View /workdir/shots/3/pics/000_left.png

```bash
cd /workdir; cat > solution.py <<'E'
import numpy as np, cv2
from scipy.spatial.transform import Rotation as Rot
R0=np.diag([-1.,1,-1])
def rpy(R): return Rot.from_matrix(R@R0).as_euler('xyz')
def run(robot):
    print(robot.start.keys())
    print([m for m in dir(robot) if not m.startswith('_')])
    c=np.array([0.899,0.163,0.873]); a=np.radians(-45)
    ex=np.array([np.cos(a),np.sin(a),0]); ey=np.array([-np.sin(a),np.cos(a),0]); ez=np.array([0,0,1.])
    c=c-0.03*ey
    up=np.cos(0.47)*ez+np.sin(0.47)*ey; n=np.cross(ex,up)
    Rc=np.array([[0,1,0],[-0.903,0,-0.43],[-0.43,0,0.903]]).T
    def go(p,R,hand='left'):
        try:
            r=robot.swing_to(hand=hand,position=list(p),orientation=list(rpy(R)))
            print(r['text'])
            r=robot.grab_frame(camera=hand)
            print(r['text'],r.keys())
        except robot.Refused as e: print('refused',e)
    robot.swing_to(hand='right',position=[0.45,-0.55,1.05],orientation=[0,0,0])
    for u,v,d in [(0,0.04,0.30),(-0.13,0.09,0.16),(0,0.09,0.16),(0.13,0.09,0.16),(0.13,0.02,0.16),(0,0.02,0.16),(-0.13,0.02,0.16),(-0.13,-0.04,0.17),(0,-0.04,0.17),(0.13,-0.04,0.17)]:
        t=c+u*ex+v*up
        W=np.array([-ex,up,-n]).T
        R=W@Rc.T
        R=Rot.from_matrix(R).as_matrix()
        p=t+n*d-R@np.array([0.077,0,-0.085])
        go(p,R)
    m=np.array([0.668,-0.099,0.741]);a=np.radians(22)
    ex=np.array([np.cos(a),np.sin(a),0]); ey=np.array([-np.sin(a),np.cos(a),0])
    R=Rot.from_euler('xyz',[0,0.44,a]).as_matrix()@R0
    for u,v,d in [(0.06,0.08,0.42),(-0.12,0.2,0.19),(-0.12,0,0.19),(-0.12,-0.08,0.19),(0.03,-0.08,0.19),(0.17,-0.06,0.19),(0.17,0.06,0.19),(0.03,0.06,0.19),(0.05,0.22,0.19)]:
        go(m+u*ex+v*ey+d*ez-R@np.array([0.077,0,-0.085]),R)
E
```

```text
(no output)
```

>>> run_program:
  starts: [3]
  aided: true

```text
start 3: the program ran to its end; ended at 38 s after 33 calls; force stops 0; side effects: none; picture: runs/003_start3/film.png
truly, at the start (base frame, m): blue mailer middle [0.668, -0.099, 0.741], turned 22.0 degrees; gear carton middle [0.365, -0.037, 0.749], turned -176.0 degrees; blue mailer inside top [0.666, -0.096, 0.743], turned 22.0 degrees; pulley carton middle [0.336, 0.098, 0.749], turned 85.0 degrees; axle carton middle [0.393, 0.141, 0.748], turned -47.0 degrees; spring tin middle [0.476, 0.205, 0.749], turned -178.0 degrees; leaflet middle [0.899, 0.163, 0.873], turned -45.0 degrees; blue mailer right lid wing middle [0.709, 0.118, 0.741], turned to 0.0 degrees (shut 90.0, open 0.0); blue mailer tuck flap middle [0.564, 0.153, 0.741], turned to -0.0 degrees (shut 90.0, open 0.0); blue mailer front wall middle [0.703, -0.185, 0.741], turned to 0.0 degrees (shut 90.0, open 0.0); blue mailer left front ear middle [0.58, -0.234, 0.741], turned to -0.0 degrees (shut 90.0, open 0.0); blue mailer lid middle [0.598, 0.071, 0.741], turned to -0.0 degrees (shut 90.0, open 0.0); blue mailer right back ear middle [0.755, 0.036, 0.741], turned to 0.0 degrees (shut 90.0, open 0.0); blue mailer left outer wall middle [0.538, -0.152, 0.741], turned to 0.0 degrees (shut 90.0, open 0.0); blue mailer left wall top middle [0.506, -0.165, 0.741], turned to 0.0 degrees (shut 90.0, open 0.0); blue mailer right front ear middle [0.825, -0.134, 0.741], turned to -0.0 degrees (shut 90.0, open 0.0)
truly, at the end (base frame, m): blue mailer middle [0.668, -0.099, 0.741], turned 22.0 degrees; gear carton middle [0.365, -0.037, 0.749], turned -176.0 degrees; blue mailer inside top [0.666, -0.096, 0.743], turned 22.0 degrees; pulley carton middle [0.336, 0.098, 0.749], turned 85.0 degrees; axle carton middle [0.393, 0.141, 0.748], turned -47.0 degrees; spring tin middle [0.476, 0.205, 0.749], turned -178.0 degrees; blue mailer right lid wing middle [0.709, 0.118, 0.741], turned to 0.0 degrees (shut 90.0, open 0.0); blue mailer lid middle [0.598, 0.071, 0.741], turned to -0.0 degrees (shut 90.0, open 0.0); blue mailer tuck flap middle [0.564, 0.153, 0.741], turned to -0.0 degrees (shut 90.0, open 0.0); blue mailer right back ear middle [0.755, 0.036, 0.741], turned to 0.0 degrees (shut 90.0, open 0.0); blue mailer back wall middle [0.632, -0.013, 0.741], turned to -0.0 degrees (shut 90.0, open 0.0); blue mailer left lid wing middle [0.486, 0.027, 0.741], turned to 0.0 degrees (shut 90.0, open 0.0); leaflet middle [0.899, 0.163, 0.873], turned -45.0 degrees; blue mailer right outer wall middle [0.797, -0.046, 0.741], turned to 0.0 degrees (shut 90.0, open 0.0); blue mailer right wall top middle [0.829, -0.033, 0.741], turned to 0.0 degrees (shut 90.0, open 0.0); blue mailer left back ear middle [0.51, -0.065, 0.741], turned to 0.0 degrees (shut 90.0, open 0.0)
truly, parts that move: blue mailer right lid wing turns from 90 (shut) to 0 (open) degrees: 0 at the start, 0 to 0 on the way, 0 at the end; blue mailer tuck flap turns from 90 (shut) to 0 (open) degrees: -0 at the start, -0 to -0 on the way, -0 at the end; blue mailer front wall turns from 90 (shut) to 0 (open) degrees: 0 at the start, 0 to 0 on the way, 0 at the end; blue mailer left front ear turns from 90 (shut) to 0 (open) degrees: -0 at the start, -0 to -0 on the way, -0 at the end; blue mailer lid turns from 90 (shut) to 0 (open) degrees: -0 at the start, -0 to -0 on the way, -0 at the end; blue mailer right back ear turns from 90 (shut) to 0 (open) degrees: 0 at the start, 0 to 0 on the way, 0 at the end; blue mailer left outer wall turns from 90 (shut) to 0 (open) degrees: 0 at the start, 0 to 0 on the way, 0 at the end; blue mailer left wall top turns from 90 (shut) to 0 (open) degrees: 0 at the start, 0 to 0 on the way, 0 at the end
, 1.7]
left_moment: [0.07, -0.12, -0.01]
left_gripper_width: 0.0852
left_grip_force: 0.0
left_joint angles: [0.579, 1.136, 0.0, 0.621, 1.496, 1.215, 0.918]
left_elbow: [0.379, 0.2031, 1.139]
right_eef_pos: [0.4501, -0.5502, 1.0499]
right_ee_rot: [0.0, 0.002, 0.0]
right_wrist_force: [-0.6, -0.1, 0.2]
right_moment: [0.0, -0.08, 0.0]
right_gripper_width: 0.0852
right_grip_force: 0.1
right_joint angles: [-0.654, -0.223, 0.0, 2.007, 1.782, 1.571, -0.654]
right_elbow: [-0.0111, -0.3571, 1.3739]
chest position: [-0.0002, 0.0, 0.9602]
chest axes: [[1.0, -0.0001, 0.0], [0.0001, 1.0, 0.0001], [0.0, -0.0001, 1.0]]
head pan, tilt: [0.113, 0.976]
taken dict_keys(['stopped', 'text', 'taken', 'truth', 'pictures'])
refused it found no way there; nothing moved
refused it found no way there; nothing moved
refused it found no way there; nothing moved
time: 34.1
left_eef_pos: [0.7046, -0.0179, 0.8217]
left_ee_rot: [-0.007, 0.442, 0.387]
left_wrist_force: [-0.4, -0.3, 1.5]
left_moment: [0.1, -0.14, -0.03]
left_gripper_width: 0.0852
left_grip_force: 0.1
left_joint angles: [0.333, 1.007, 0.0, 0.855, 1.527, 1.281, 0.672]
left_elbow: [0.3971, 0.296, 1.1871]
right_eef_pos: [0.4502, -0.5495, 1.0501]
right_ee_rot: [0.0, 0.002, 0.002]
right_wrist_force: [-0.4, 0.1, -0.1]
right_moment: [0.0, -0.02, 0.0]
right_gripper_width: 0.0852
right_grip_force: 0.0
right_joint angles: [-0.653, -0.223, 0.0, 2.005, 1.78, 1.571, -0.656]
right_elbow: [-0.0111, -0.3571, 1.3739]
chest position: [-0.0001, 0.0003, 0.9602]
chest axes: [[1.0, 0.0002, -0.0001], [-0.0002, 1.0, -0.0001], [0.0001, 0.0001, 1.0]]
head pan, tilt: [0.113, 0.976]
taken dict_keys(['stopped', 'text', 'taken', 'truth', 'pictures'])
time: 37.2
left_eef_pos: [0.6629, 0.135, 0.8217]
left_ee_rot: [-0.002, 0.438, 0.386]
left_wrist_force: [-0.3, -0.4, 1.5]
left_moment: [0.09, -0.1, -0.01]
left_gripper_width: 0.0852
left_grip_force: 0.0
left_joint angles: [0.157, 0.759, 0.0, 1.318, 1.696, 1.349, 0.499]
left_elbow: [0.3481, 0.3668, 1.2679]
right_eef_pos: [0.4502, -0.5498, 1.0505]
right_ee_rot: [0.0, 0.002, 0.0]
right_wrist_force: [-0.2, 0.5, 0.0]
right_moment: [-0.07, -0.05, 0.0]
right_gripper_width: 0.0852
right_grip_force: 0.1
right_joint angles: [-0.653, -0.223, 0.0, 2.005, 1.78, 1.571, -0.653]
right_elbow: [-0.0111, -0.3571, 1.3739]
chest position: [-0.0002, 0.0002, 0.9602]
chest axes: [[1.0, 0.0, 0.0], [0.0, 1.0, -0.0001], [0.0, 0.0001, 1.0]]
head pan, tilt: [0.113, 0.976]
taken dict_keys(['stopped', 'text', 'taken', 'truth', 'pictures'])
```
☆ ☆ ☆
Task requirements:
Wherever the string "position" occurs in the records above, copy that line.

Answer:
            r=robot.swing_to(hand=hand,position=list(p),orientation=list(rpy(R)))
    robot.swing_to(hand='right',position=[0.45,-0.55,1.05],orientation=[0,0,0])
chest position: [-0.0002, 0.0, 0.9602]
chest position: [-0.0001, 0.0003, 0.9602]
chest position: [-0.0002, 0.0002, 0.9602]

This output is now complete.